A machine resembling the guillotine for beheading criminals in the sixteenth and seventeenth centuries; brought to Scotland by the Regent Morton from Halifax, in Yorkshire, for the purpose of beheading the laird of Pennycuick. It was also called “the widow.”

He who invented the maiden first hanselled it.
Referring to Regent Morton, who introduced this sort of guillotine into Scotland, erroneously said to have been the first to suffer by it. Thomas Scott, one of the murderers of Rizzio, was beheaded by it in 1566, fifteen years before Morton's execution.

Maiden Assize

(A). One in which there is no person to be brought to trial. We have also the expressions maiden tree, one never lopped; maiden fortress, one never taken; maiden speech; etc. In a maiden assize, the sheriff of the county presents the judge with a pair of white gloves. White gloves symbolise innocence. Maiden primarily means unspotted, unpolluted, innocent; thus Hubert says to the king-

This hand of mine
Is yet a maiden and an innocent hand,
Not painted with the crimson spots of blood.

Shakespeare: King John, iv. 2.

Maiden King

(The). Malcolm IV. of Scotland. (1141, 1153-1165.)
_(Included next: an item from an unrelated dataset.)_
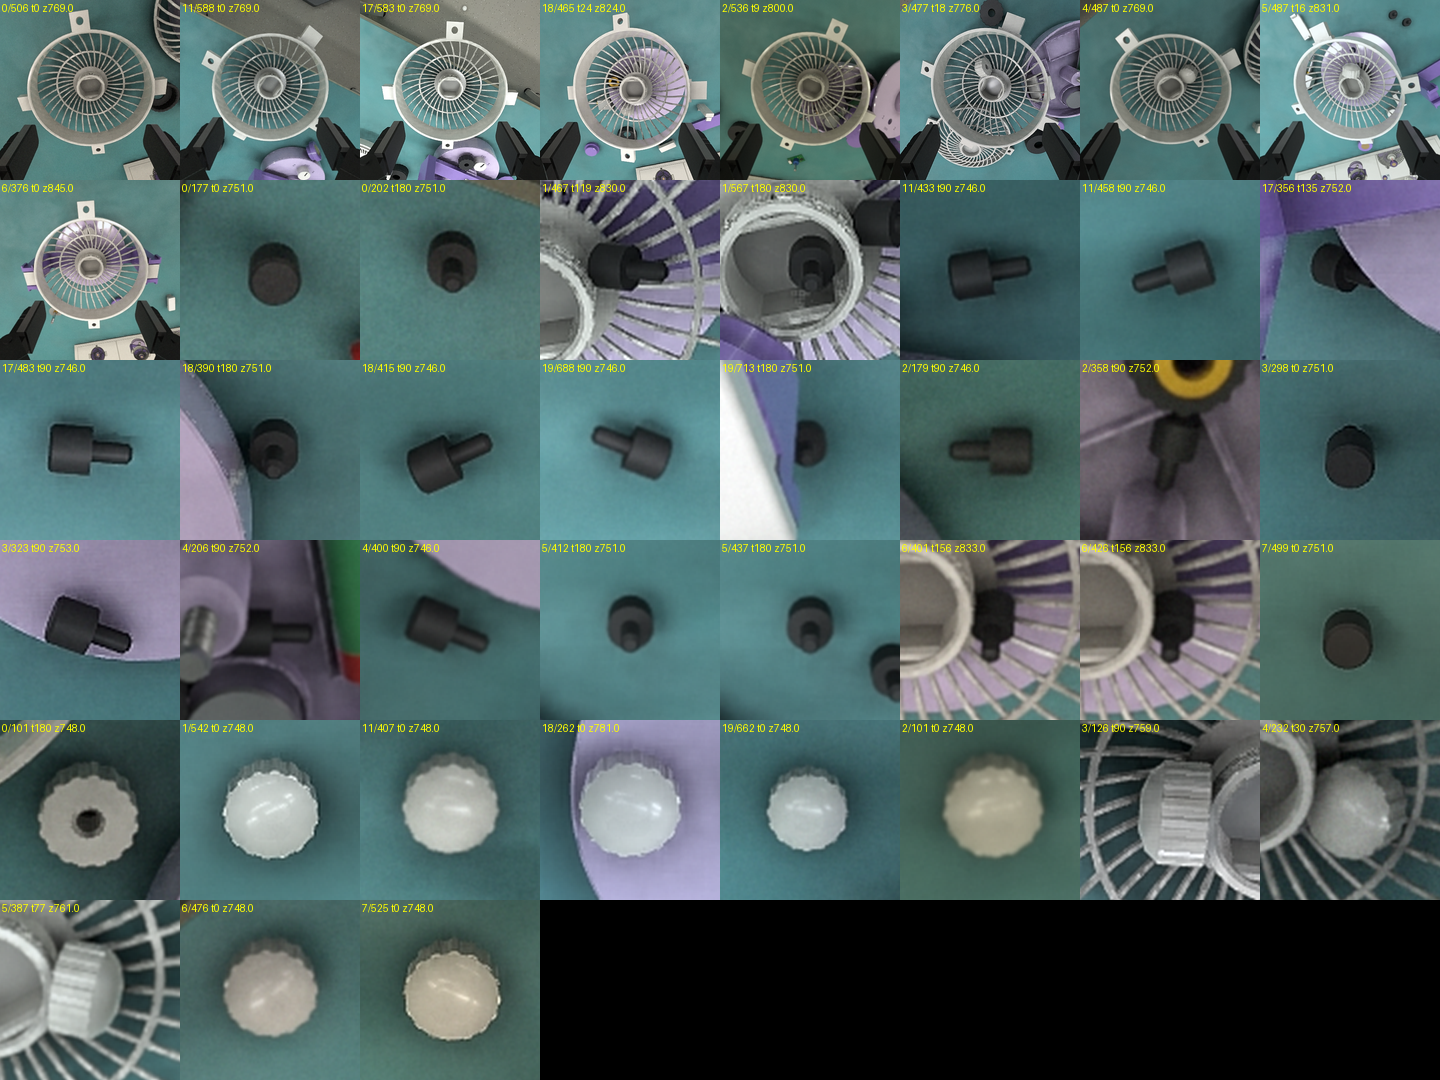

“Malcolm ... son of the brave and generous Prince Henry ... was so kind and gentle in his disposition, that he was usually called Malcolm the Maiden.” —Scott: Tales of a Grandfather, iv.

Maiden Lane

(London). So called from an image of the Maiden or Virgin Mary, which stood there before the Reformation.

Maiden

or Virgin Queen. Elizabeth, Queen of England, who never married. (1533, 1558-1603.)